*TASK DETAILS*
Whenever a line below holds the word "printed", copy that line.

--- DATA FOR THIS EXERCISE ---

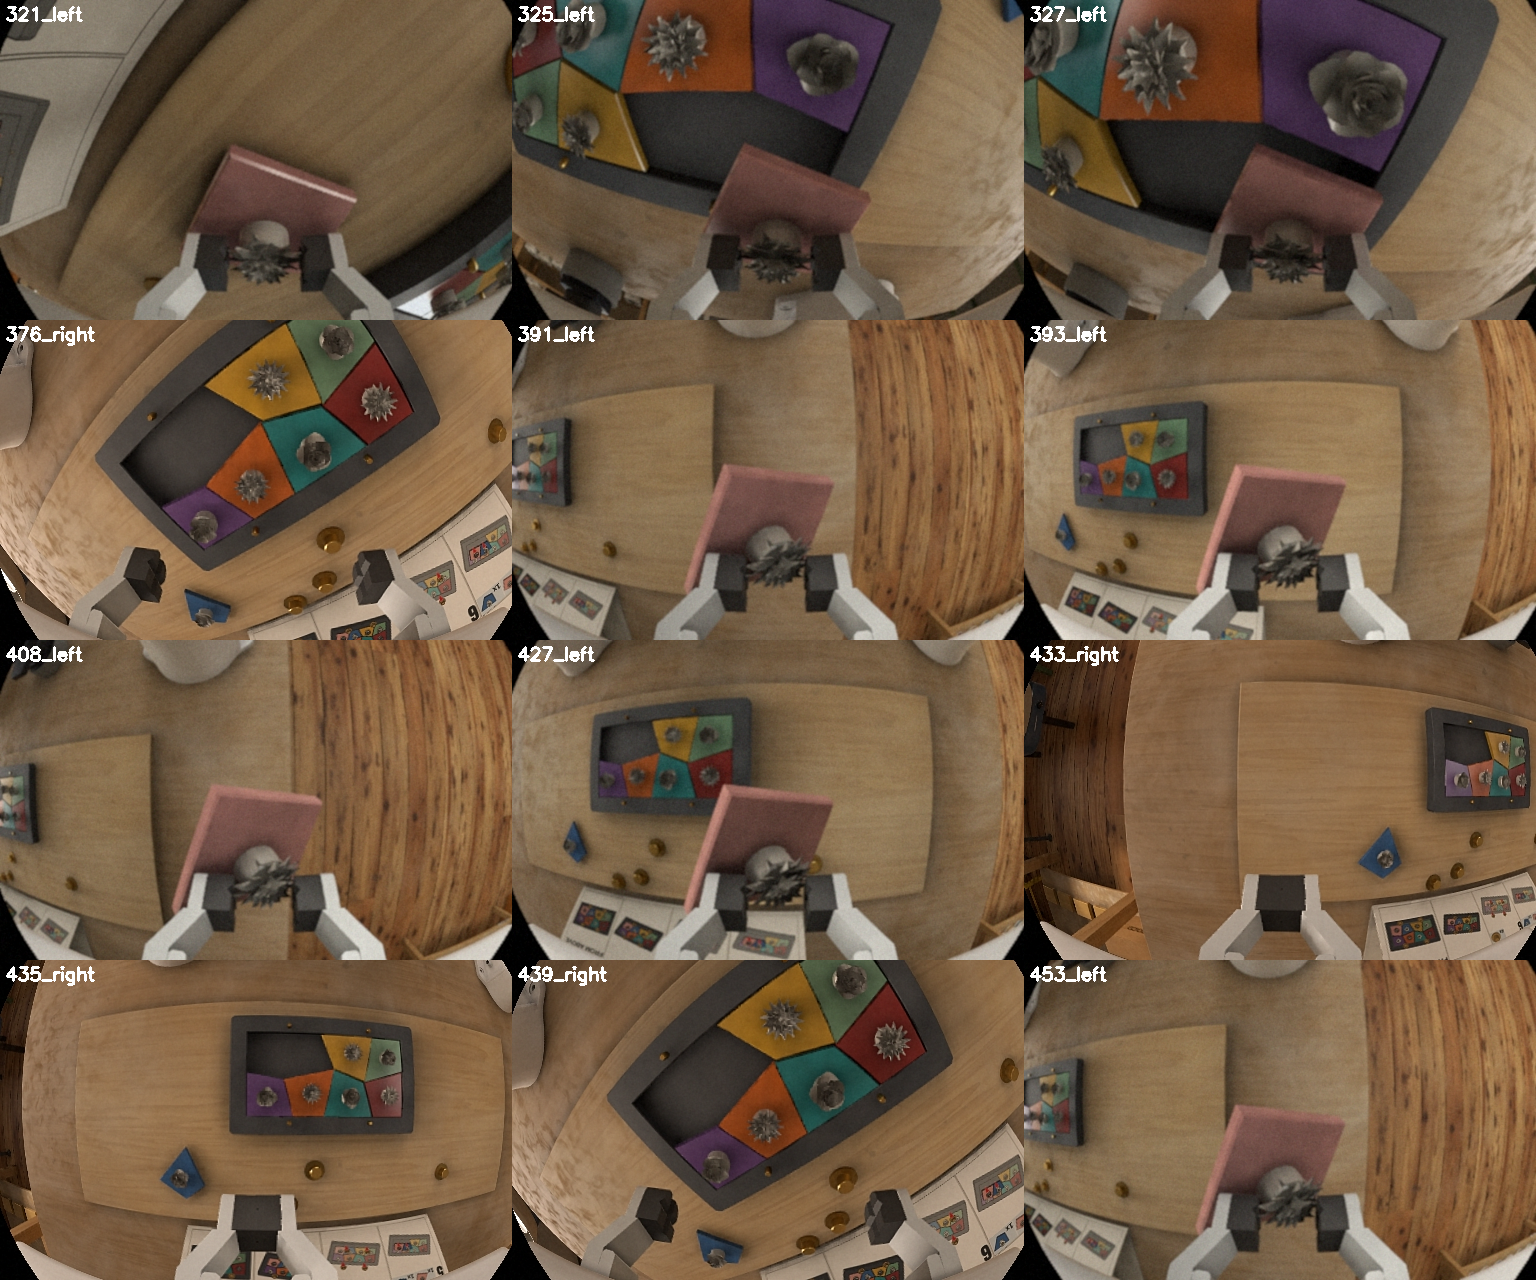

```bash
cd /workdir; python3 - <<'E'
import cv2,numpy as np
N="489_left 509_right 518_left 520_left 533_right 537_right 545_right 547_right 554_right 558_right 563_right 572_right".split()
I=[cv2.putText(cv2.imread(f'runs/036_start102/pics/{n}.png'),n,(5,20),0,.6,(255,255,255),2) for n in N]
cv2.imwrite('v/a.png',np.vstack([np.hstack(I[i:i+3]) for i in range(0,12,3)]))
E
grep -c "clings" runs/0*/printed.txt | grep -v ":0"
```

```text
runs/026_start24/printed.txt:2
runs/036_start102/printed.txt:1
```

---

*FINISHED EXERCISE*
grep -c "clings" runs/0*/printed.txt | grep -v ":0"
runs/026_start24/printed.txt:2
runs/036_start102/printed.txt:1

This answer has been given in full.